Therapeutic effects of erythropoietin in murine models of... : Critical Care Medicine (original) (raw)

Clinical Investigations

Aoshiba, Kazutetsu MD; Onizawa, Shigemitsu MD; Tsuji, Takao MD; Nagai, Atsushi MD

From the First Department of Medicine, Tokyo Women’s Medical University, Tokyo, Japan.

This study was supported by a grant to the Respiratory Failure Research Group from the Ministry of Health, Labour and Welfare, Japan.

The authors have not disclosed any potential conflicts of interest.

For information regarding this article, E-mail: [email protected]

Abstract

Objective:

Erythropoietin has recently emerged as a cytoprotective cytokine, which possesses the ability to protect many tissues, including the brain, heart, and kidneys, against ischemia or traumatic injury.
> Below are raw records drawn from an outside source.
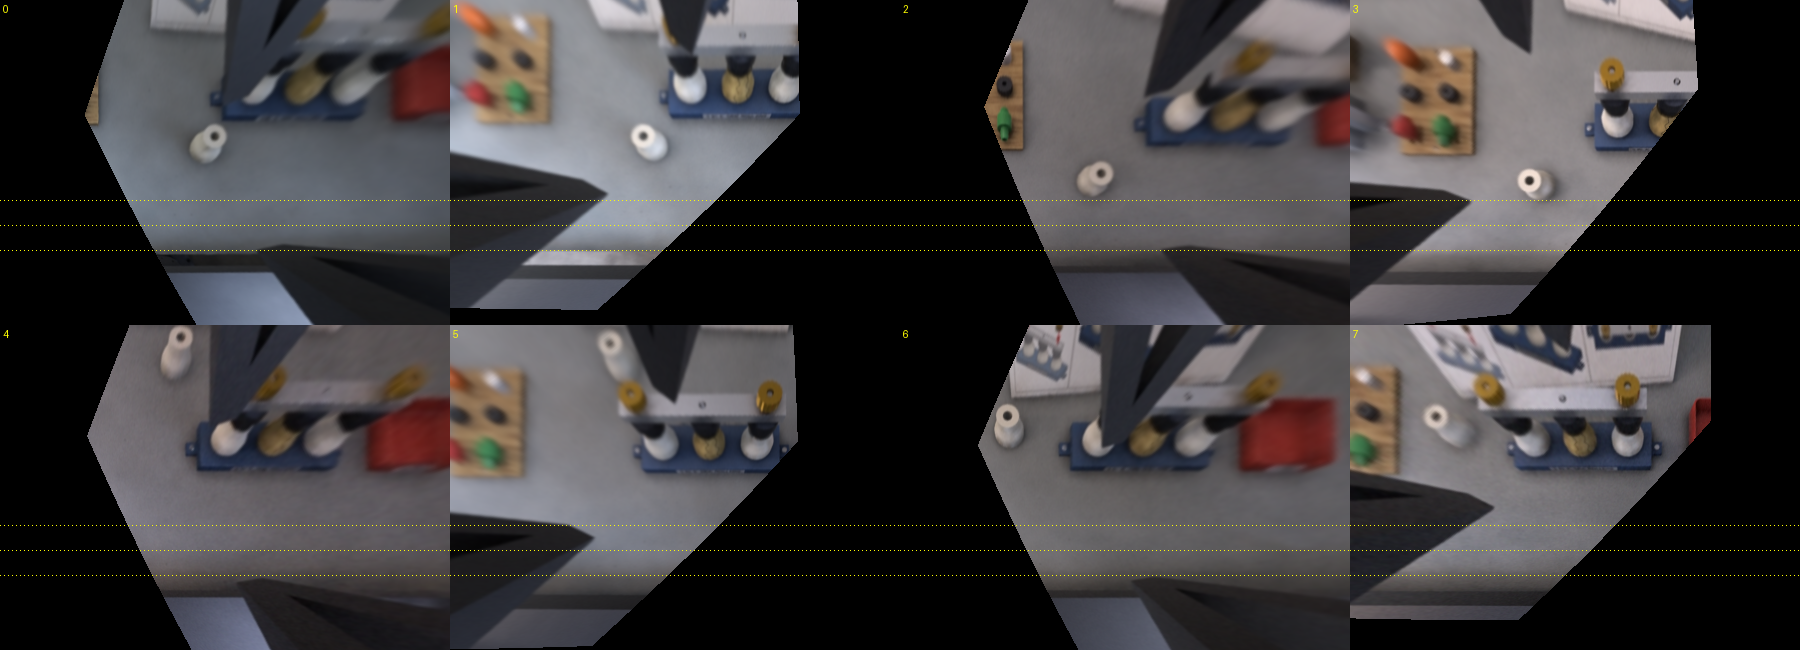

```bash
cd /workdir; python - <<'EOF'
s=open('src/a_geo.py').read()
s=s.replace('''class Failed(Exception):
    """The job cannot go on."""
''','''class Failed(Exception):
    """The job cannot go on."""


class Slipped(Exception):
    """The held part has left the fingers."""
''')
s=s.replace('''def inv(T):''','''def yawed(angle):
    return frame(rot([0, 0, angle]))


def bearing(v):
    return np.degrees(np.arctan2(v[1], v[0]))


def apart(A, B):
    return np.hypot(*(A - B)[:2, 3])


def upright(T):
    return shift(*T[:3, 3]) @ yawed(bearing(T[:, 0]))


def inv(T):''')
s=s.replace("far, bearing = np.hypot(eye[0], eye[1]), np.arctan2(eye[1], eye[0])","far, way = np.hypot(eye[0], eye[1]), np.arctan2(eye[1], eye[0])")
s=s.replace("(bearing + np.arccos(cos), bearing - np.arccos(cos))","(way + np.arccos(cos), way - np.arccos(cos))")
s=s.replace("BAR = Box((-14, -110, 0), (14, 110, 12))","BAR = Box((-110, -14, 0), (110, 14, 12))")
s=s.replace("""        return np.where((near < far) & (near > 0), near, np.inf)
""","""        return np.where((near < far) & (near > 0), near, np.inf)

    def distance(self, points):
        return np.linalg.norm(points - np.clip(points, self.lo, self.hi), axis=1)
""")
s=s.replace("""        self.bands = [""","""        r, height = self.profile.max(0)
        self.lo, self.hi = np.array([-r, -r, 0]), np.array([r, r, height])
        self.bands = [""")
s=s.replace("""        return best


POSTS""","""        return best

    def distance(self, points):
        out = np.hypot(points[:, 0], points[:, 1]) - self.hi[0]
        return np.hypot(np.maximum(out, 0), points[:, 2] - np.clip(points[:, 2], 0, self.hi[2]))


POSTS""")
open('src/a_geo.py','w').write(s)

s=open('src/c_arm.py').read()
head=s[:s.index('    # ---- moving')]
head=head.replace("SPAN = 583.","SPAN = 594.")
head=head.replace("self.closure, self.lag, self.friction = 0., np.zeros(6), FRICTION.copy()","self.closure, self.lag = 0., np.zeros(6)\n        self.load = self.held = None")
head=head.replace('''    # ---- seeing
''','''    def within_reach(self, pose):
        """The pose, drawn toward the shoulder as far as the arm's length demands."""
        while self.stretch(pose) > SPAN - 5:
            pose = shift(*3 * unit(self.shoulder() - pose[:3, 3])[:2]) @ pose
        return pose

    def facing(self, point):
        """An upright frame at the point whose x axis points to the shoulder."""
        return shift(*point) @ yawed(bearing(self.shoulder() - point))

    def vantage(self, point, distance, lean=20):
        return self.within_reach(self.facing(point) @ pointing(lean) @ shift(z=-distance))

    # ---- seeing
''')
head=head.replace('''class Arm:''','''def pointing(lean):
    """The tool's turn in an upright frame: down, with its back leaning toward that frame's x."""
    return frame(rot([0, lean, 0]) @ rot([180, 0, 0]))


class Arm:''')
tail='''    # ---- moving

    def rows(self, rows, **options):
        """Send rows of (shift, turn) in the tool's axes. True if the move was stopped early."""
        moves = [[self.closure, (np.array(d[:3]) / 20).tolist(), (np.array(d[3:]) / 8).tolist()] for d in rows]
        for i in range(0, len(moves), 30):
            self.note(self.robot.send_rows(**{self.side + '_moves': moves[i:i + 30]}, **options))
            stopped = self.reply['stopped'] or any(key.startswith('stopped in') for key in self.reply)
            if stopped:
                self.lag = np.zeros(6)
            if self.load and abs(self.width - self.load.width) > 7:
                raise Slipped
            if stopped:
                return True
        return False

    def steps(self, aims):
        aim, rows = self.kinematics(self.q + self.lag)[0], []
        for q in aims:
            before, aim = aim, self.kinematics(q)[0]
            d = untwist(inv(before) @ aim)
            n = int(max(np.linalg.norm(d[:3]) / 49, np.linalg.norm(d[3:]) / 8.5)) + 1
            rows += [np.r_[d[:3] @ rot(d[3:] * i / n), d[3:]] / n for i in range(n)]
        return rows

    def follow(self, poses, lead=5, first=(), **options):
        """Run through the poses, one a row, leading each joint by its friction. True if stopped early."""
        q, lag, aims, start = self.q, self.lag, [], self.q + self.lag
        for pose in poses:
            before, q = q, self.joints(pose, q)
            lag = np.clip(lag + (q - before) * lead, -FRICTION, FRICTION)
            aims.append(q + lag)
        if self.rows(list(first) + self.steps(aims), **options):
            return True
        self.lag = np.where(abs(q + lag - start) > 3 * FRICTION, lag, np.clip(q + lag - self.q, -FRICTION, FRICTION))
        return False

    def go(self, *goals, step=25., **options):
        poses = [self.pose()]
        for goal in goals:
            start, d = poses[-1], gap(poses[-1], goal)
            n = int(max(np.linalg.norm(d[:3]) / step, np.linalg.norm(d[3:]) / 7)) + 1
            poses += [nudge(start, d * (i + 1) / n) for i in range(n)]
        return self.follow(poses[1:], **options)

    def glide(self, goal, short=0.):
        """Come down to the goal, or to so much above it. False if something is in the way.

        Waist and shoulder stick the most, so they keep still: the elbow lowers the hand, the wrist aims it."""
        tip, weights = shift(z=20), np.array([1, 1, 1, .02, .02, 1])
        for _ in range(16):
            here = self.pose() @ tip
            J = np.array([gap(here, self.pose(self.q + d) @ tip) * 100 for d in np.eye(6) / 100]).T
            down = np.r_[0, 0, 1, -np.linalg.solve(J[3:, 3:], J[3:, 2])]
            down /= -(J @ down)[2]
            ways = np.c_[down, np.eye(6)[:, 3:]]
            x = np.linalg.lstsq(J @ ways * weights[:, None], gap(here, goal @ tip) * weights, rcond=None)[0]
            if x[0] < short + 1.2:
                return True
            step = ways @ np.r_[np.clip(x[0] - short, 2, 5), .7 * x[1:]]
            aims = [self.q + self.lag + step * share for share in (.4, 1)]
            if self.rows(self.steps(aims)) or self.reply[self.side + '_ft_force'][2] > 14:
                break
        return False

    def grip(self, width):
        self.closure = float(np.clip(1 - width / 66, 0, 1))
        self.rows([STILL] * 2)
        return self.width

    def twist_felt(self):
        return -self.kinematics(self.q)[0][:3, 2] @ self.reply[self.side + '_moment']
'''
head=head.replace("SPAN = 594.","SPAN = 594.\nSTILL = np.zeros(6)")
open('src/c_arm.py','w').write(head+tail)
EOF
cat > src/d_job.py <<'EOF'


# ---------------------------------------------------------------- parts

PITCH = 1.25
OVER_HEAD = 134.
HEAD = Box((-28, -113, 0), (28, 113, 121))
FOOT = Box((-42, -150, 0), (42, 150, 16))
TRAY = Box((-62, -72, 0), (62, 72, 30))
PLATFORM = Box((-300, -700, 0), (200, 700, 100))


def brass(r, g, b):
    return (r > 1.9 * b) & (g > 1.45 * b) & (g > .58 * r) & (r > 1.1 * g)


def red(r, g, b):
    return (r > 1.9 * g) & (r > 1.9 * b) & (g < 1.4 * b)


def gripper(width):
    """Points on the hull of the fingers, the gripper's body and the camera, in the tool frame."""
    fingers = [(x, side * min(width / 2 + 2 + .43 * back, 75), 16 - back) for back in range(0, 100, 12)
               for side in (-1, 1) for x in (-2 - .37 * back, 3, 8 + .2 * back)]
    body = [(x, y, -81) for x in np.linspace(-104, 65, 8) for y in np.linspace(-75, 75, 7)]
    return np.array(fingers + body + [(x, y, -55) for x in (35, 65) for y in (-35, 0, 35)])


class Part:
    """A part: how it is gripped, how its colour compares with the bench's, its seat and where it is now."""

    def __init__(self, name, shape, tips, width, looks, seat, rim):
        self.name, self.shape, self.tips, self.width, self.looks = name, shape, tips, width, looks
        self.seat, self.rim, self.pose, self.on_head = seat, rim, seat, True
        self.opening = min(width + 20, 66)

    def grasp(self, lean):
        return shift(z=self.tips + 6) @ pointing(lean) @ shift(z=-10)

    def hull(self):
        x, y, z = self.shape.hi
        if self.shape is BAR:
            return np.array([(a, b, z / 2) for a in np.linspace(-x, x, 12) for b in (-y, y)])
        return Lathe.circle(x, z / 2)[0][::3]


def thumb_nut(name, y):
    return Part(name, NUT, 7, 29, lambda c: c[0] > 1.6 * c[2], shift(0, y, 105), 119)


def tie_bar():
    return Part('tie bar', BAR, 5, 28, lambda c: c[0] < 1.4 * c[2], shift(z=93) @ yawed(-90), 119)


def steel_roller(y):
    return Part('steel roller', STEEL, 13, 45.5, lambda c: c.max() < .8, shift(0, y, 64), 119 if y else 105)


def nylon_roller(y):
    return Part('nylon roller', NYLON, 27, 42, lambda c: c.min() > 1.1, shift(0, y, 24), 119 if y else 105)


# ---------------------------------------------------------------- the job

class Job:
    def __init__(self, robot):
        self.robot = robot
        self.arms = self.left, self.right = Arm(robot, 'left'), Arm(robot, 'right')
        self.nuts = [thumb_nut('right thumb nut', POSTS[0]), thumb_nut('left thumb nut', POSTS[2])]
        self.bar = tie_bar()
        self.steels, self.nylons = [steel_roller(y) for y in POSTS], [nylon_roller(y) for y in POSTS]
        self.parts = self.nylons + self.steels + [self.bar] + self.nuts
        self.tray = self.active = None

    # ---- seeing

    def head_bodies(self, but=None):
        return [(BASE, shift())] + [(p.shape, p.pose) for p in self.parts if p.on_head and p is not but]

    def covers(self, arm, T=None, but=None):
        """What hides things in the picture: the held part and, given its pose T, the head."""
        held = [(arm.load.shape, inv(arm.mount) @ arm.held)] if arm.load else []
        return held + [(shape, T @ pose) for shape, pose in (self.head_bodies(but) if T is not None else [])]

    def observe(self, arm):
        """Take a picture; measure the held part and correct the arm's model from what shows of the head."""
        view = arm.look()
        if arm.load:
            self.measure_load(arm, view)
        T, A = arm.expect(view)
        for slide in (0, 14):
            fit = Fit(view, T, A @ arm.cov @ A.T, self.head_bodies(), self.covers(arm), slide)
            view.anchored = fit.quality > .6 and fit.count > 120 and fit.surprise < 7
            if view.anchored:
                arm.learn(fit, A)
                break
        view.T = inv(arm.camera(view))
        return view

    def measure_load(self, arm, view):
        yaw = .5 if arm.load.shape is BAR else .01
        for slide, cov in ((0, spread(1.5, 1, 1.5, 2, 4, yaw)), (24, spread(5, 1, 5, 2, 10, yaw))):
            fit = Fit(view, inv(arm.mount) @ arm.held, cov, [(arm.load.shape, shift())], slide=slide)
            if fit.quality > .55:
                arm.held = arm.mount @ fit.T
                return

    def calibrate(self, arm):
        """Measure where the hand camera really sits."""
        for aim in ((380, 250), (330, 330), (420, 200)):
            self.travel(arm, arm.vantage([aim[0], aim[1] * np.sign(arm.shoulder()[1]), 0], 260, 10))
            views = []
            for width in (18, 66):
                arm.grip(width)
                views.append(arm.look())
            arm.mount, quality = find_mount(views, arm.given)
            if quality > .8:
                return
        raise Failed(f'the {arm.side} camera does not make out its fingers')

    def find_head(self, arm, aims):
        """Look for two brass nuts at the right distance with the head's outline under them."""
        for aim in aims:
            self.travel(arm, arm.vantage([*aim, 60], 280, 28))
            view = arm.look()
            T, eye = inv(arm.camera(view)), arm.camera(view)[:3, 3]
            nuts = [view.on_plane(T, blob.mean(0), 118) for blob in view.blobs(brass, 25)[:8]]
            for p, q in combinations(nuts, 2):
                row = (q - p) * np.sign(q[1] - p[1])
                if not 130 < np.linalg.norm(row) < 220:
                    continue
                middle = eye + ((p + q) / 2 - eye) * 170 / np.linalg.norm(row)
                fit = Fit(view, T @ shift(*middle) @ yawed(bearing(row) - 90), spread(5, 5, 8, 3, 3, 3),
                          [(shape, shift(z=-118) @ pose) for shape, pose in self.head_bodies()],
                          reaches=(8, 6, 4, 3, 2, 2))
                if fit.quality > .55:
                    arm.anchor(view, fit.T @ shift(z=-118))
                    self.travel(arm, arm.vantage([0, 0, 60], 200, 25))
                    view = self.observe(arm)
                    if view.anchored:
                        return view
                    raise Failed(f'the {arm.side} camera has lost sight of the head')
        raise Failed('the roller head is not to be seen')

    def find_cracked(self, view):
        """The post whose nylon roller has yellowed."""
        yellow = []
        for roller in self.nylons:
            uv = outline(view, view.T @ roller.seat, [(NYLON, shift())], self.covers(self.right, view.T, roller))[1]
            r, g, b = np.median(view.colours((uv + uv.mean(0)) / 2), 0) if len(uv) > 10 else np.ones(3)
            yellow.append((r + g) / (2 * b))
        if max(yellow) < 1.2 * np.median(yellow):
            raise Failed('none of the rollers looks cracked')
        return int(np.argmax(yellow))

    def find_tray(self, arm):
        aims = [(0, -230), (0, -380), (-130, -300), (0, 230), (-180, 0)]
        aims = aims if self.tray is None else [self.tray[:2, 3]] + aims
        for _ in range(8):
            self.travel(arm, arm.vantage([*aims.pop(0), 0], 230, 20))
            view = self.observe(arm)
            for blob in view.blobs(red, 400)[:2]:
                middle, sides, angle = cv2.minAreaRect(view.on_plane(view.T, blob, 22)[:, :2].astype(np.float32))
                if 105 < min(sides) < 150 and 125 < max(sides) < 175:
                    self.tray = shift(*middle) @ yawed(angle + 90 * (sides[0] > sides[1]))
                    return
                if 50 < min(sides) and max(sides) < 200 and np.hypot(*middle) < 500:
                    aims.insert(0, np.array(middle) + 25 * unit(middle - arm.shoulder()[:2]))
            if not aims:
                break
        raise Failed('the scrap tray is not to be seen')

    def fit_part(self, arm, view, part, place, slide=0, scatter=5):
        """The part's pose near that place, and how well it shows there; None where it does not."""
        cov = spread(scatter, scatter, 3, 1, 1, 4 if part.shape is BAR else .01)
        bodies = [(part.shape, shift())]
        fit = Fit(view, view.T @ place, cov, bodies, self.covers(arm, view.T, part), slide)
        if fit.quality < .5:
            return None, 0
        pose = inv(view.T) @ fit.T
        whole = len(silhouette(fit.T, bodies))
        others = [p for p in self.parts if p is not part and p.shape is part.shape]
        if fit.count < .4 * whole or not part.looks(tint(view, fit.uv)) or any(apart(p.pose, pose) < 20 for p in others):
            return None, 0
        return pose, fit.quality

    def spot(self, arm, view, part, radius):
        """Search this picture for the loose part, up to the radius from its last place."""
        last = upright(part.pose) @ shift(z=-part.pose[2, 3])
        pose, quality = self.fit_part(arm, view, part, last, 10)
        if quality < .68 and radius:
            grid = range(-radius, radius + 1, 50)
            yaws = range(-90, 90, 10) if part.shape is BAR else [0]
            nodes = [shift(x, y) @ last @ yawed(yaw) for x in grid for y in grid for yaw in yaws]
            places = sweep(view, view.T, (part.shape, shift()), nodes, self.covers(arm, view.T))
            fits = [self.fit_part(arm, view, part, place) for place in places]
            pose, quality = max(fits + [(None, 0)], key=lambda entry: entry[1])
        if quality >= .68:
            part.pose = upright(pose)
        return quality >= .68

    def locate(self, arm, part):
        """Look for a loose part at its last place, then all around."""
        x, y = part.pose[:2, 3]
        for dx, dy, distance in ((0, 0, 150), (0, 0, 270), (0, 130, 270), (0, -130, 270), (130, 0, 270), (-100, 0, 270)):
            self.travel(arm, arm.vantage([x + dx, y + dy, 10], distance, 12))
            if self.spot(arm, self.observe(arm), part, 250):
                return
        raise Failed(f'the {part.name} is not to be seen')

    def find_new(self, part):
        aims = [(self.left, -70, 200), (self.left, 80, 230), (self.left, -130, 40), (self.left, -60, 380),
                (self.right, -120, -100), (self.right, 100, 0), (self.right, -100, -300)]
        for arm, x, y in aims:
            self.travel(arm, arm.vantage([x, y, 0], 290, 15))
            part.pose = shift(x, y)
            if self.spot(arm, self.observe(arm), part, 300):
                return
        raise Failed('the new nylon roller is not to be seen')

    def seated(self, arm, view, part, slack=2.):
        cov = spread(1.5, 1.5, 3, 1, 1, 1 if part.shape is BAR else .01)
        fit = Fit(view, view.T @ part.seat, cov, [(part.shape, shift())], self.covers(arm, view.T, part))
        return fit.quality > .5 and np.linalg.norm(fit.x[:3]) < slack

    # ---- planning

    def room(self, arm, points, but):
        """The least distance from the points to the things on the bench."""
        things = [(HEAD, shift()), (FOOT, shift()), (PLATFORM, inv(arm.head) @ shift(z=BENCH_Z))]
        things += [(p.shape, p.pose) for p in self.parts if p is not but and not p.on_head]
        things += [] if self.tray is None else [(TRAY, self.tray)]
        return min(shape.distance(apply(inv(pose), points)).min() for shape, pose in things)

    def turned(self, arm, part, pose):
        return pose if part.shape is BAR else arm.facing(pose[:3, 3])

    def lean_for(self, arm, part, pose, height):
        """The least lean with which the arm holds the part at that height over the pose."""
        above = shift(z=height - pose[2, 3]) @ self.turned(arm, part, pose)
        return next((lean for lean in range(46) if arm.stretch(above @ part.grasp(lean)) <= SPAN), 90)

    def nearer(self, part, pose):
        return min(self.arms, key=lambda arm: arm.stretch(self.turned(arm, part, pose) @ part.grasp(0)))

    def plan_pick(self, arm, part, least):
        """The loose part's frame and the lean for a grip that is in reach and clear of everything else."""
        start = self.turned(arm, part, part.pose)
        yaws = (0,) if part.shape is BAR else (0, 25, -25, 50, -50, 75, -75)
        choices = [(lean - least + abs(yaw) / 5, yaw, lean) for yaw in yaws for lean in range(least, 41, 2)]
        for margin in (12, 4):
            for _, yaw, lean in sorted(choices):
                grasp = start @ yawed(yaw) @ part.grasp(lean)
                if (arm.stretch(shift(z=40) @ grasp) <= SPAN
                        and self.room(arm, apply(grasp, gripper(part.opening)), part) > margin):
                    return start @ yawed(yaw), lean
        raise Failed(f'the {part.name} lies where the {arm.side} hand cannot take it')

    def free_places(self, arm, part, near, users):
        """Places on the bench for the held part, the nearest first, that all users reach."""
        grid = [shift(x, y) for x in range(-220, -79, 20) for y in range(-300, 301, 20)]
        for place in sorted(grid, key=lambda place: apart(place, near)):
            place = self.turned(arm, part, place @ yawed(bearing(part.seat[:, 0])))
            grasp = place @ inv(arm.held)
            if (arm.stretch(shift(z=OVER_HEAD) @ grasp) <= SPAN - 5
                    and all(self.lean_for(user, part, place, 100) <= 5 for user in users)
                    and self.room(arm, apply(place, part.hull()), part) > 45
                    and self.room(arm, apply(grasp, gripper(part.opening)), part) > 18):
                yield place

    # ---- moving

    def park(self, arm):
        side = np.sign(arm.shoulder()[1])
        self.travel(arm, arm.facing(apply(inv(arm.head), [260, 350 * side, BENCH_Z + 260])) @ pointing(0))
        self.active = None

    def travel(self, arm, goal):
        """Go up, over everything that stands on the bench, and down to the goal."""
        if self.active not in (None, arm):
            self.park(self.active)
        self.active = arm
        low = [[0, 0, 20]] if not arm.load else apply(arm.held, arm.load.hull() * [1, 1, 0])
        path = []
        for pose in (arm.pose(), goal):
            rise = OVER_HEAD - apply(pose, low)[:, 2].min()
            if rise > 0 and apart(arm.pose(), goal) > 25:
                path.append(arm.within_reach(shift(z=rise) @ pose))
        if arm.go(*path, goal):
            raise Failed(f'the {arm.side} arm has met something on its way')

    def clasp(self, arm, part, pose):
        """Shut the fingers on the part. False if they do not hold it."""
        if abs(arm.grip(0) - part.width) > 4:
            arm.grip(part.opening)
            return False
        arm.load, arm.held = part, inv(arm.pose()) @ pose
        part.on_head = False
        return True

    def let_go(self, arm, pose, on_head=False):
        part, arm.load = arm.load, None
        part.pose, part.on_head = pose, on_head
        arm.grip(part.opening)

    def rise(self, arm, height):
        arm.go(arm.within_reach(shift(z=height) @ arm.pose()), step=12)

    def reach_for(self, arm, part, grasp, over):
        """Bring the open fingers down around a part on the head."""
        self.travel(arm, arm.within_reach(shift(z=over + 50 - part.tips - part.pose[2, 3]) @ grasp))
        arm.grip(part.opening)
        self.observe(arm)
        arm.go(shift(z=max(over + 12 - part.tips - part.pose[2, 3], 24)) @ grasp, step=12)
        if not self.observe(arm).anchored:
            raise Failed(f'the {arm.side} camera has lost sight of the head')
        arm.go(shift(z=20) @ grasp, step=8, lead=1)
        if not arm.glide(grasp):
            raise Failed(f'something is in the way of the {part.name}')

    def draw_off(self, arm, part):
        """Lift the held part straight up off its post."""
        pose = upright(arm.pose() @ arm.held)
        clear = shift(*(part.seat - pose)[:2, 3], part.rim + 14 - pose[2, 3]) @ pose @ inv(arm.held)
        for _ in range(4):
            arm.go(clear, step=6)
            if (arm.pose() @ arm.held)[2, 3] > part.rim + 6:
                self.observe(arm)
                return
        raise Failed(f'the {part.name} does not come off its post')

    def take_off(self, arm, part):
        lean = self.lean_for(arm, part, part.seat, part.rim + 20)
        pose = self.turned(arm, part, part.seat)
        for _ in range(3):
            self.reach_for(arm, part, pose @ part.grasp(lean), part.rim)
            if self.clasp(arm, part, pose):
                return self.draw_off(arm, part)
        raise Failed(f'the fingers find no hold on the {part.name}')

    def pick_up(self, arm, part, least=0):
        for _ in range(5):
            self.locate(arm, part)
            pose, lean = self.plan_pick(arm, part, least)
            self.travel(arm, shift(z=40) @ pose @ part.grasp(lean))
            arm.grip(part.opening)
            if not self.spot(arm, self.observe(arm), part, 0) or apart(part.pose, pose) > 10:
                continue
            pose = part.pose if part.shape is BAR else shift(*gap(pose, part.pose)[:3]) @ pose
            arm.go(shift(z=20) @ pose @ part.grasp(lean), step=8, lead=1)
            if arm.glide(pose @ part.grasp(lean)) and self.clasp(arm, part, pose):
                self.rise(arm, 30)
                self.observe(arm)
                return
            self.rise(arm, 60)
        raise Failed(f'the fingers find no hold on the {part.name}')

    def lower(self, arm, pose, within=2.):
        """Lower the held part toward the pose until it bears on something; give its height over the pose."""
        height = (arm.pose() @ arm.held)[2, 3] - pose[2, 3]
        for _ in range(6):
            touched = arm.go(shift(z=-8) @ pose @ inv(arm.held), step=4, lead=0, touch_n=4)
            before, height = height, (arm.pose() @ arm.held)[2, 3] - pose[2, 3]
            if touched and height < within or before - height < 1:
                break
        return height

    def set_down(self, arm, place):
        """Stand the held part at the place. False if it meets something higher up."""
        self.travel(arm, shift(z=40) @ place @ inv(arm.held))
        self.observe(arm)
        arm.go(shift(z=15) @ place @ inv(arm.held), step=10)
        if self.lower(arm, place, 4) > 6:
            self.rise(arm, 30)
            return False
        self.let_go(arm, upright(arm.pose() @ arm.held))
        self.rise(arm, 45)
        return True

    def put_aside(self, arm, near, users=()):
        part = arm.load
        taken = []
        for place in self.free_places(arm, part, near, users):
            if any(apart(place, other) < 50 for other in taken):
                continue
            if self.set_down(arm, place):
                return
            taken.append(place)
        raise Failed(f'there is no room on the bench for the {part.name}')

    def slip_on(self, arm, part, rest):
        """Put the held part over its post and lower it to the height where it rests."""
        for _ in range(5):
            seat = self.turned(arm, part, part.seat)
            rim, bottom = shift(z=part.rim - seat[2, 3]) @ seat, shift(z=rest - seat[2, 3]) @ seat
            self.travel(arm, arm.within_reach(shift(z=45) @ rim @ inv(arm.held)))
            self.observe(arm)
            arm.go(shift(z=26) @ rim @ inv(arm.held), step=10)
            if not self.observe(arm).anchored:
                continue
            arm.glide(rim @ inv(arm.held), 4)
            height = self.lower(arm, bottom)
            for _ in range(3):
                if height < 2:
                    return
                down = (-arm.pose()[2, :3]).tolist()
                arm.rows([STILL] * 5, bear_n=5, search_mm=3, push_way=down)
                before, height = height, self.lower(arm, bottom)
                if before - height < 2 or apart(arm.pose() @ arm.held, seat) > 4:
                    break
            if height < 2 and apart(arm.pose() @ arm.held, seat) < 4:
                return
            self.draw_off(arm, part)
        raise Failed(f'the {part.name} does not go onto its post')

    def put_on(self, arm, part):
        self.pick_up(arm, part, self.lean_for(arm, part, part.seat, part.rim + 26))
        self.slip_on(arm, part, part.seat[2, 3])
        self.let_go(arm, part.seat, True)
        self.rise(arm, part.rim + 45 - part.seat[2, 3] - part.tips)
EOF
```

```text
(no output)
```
We investigated the therapeutic effects of erythropoietin in a murine model of endotoxin shock.

Design:

Prospective, randomized study.

Setting:

University-based research laboratory.

Subjects:

Male BALB/c mice.

Interventions:

Mice intraperitoneally received either lipopolysaccharide (LPS) from Escherichia coli or vehicle. Erythropoietin was administered at a dose of 1000 IU/kg subcutaneously at different time points after LPS administration. We also investigated the effect of erythropoietin on the development of septic shock caused by cecal perforation.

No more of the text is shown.